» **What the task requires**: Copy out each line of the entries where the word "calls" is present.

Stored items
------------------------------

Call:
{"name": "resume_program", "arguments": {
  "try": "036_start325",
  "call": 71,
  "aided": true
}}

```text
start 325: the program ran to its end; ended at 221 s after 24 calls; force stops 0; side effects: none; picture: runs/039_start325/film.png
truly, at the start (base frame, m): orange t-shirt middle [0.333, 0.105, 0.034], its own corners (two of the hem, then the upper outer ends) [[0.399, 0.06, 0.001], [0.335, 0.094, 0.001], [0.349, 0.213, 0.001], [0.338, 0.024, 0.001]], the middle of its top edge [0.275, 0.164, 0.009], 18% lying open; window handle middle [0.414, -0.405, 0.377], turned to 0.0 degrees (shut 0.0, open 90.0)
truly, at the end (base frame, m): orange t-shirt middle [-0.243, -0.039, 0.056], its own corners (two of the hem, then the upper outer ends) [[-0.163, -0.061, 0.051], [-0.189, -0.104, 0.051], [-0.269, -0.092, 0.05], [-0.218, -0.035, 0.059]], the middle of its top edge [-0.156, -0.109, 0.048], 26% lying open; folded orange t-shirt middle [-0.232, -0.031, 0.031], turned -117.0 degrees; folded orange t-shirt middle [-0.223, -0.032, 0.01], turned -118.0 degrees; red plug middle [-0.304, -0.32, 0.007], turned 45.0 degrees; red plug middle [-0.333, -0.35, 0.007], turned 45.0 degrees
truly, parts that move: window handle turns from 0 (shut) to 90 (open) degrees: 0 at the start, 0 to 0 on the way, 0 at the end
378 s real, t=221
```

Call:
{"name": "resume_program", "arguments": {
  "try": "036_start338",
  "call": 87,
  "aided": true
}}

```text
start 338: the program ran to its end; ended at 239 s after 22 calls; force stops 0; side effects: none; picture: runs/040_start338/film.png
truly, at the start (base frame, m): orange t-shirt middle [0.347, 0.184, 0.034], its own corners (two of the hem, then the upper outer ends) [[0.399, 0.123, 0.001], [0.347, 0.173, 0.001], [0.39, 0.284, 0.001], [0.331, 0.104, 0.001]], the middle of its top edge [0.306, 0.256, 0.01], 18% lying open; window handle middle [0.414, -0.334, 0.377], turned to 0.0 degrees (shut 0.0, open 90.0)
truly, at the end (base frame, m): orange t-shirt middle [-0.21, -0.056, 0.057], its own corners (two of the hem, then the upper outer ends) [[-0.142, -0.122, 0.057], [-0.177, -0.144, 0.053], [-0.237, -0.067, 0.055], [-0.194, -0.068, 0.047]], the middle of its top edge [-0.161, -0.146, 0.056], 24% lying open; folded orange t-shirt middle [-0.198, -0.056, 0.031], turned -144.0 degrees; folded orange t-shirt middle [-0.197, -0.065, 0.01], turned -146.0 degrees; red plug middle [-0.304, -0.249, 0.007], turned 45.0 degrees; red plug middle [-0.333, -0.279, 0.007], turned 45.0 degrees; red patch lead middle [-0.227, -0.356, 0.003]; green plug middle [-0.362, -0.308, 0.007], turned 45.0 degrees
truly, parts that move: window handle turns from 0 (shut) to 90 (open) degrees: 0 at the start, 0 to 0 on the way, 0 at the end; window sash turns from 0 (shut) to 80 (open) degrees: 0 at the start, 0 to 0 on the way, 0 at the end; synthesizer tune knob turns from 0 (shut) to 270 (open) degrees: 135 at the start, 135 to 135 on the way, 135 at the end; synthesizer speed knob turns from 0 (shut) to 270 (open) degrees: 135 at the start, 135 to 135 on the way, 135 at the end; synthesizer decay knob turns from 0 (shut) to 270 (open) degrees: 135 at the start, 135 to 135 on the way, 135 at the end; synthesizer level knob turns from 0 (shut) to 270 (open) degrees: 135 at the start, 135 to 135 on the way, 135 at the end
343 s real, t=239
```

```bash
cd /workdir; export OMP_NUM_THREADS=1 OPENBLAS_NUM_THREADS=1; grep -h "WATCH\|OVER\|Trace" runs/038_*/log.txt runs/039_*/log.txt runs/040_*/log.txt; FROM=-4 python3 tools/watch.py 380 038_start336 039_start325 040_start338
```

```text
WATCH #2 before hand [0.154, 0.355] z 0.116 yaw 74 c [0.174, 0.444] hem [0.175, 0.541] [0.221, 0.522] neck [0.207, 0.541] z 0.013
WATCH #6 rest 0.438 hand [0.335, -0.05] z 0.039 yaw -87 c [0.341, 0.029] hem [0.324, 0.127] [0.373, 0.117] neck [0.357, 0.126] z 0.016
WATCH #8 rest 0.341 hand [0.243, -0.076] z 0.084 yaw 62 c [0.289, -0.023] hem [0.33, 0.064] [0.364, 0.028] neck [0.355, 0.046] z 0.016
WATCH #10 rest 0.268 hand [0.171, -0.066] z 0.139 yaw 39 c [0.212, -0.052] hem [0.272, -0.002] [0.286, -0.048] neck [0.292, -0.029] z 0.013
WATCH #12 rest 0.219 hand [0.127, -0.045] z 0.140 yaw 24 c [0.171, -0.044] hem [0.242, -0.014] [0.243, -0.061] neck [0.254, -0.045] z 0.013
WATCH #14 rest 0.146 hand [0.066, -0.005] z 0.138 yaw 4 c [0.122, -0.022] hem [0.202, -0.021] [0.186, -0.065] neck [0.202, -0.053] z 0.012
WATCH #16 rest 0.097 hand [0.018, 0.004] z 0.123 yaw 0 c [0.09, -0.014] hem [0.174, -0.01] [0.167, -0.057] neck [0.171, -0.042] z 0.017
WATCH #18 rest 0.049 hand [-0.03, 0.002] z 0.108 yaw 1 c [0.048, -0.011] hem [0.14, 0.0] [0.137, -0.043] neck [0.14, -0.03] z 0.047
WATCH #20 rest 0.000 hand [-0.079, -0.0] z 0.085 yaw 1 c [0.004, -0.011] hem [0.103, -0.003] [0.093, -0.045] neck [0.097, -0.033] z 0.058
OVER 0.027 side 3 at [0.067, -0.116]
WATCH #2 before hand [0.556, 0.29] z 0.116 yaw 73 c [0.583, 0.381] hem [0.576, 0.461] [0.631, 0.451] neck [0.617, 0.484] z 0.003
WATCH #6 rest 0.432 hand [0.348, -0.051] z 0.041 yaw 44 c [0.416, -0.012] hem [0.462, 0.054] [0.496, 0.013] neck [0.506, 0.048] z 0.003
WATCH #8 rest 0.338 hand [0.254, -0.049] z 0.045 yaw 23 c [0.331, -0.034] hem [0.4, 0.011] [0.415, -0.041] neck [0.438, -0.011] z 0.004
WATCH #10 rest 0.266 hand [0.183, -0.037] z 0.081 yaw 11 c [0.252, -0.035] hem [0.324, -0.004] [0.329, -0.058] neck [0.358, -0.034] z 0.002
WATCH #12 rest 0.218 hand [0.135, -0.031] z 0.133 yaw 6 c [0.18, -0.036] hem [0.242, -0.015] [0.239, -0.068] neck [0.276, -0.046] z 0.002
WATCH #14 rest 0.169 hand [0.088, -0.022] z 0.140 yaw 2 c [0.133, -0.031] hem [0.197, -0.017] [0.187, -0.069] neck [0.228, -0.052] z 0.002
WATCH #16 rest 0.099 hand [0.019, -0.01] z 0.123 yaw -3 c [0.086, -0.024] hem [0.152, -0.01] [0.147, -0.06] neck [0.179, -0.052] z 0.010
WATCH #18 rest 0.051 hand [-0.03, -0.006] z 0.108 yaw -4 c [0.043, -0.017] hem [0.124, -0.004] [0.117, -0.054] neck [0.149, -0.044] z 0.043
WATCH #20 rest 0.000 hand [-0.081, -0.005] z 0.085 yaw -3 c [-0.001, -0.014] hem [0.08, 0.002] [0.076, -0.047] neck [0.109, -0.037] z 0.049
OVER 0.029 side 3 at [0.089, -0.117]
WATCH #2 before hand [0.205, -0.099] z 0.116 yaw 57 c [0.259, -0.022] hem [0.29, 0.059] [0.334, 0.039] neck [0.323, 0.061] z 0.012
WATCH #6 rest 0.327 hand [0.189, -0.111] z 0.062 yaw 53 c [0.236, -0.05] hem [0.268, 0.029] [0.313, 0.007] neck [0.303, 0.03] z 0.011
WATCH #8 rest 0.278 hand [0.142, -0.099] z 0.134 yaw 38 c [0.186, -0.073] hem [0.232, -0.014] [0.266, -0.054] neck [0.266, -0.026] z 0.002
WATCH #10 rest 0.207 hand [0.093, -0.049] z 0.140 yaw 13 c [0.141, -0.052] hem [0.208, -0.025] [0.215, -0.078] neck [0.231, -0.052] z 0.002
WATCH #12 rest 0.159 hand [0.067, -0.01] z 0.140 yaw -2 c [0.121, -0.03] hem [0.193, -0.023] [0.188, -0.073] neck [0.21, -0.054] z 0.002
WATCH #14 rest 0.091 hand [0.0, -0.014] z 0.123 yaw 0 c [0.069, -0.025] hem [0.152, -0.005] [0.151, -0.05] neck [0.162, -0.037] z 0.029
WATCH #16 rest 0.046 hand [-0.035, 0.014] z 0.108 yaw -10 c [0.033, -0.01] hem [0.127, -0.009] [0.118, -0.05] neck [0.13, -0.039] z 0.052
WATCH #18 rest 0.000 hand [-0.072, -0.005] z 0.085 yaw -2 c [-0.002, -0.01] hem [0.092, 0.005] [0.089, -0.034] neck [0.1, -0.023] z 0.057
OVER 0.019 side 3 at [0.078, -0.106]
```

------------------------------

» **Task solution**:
start 325: the program ran to its end; ended at 221 s after 24 calls; force stops 0; side effects: none; picture: runs/039_start325/film.png
start 338: the program ran to its end; ended at 239 s after 22 calls; force stops 0; side effects: none; picture: runs/040_start338/film.png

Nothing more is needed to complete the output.